Large-scale synthesis of single crystalline NiHPO₃·H ₂O nanoneedle bundles based on the dismutation of NaH ₂PO₂

In this paper, we report the successful synthesis of well-aligned single crystalline NiHPO₃·H₂O nanoneedle bundles on a large scale via a facile hydrothermal route, employing NiSO₄· 6H₂O and NaH₂PO₂ as the reactants in the presence of NH₃·H₂O, hexamethylenetetramine (HMT), and cetyltrimethylammonium bromide (CTAB). The reaction was carried out at 150 °C for 24 h. Generally, in basic solution, H₂PO₂ ^- is often used as a reductant, but it can also decompose into HPO₃^2- and P^3- ions due to dismutation.

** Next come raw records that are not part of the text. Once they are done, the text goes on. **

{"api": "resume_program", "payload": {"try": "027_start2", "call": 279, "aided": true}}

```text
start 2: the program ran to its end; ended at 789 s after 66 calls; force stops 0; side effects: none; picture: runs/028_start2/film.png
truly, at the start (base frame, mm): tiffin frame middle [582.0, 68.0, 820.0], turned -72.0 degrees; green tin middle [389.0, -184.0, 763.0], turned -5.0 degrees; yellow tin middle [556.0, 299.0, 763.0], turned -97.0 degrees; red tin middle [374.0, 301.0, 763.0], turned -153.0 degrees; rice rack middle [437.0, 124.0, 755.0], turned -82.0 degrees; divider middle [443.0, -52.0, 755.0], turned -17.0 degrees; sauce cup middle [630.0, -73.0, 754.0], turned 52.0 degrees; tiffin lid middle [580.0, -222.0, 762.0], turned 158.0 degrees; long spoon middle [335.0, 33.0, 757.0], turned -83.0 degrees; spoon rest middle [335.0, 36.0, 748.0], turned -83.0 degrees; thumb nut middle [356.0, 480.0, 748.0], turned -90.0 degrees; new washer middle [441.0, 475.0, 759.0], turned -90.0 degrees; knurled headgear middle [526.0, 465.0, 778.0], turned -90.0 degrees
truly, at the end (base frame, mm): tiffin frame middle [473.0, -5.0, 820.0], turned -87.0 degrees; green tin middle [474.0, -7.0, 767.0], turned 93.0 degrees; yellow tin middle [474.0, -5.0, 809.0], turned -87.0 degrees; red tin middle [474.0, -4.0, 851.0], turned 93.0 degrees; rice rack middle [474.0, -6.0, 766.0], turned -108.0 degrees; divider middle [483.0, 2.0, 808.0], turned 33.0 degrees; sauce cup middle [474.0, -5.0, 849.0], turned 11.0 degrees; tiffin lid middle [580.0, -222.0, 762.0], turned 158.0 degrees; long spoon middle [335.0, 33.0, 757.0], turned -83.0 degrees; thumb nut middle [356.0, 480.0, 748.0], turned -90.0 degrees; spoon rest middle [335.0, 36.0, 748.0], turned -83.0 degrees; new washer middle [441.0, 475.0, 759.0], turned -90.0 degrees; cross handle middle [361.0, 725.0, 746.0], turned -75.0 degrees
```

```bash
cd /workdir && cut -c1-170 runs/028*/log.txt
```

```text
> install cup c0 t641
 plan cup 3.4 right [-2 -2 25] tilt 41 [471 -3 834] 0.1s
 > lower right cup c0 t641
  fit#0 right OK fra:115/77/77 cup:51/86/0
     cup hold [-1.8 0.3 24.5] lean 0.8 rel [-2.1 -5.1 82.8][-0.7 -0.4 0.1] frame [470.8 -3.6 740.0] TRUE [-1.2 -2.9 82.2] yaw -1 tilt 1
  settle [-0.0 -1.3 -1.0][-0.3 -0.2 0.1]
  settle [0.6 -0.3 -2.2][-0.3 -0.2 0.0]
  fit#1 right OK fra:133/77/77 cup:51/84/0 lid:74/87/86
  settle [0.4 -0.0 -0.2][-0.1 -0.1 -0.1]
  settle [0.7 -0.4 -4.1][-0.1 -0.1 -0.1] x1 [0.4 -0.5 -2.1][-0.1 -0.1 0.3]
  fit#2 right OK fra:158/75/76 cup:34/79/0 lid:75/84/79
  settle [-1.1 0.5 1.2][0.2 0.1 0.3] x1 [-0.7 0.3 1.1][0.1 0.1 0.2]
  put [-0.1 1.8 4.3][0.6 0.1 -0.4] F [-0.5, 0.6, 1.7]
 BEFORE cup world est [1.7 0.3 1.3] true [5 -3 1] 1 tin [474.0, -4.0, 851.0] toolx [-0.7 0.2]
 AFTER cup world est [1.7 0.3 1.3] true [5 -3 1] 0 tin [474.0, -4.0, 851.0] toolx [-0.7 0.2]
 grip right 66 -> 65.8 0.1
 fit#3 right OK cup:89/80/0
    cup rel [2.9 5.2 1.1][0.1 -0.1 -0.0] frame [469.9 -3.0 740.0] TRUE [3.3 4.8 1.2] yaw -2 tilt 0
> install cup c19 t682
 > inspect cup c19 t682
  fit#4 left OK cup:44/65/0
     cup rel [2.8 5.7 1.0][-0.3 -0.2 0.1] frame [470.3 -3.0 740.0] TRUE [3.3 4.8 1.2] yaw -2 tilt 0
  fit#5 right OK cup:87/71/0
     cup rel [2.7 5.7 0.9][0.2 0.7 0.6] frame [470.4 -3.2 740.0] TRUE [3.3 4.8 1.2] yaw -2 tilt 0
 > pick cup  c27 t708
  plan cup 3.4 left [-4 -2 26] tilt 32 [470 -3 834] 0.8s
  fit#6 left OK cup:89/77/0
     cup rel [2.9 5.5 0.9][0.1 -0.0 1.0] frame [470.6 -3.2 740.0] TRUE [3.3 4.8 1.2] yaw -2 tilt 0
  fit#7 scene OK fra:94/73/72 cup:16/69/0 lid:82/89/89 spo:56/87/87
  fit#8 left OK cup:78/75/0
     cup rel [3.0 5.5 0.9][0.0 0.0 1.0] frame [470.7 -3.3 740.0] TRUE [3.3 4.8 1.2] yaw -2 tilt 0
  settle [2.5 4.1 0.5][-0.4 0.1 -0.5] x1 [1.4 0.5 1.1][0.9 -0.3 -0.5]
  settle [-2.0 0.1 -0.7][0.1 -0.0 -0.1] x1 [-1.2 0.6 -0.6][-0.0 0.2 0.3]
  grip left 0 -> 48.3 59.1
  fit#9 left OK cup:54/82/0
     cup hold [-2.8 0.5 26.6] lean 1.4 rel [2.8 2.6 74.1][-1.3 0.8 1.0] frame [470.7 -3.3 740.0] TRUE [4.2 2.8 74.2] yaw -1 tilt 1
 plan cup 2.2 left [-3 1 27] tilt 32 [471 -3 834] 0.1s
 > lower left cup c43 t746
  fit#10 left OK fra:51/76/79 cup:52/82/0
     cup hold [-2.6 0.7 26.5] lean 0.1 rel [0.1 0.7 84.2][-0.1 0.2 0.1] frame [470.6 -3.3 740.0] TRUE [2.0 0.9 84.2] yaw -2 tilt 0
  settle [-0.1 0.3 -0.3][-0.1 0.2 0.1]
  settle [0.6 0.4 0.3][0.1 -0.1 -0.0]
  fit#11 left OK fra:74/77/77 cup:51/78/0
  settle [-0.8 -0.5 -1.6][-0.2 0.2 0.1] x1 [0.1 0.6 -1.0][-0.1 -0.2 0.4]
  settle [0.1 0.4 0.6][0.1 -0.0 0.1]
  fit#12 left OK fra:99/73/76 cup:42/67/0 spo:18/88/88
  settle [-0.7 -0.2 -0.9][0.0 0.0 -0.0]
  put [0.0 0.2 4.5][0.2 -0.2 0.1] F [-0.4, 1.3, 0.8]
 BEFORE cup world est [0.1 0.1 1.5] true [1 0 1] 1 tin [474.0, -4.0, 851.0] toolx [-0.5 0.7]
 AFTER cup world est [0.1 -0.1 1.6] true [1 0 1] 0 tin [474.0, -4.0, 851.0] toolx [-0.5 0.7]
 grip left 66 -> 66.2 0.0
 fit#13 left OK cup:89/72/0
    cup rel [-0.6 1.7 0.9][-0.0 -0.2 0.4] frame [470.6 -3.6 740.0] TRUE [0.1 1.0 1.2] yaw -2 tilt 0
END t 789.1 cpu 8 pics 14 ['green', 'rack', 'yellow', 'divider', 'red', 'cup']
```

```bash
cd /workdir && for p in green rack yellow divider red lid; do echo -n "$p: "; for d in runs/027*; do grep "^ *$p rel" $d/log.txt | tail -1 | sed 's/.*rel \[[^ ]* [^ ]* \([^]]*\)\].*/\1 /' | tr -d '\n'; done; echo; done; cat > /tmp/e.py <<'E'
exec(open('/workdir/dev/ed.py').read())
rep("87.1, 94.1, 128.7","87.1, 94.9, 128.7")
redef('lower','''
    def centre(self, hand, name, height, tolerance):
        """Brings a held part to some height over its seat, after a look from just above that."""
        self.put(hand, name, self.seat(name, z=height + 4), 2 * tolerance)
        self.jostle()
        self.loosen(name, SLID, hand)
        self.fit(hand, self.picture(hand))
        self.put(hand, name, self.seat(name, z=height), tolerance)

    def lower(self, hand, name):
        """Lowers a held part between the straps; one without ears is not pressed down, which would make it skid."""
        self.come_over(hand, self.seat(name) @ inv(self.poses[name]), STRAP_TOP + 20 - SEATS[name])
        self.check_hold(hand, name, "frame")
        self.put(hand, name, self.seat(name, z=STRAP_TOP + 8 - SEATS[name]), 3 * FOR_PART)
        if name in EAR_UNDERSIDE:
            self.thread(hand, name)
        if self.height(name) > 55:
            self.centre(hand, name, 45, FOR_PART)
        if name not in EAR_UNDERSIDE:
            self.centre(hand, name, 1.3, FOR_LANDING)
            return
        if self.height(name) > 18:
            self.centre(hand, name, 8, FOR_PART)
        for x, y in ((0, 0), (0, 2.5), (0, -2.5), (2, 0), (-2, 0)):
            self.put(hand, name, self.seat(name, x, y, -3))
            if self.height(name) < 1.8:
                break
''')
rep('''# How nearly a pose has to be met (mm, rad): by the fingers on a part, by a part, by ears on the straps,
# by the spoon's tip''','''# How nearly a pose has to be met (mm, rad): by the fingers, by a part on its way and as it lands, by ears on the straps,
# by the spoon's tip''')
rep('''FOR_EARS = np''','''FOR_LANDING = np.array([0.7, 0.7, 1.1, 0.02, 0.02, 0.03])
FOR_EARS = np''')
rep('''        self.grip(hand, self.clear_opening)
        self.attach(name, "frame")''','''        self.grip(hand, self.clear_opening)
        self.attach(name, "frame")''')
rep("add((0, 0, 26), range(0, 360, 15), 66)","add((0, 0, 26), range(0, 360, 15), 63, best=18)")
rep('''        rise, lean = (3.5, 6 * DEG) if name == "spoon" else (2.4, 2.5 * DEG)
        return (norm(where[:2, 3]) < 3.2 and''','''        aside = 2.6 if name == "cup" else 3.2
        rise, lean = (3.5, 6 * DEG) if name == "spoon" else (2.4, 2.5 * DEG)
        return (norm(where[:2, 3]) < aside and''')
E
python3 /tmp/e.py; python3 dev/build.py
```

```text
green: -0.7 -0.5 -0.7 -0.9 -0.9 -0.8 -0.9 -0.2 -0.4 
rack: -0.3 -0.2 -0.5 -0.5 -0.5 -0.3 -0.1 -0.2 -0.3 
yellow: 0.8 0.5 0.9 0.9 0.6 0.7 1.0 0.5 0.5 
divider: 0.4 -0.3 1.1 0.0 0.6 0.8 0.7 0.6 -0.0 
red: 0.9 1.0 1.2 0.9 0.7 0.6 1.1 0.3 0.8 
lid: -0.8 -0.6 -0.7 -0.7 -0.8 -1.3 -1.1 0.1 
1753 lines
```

Namely, the redox and dismutation reactions are competitive. Since the formation of Ni-HMT-NH₃ complex reduced the potential of the Ni²⁺/Ni pair in our work, the dismutation reaction of H₂PO₂ ^- ions was predominant. This led to the production of NiHPO ₃·H₂O due to the smaller solubility. The as-obtained product was characterized by X-ray powder diffraction (XRD), high resolution transmission electron microscopy (HRTEM), selected area electron diffraction (SAED), and field emission scanning electron microscopy (SEM). Some factors influencing the morphology of the NiHPO₃·H ₂O nanoneedles were systematically investigated.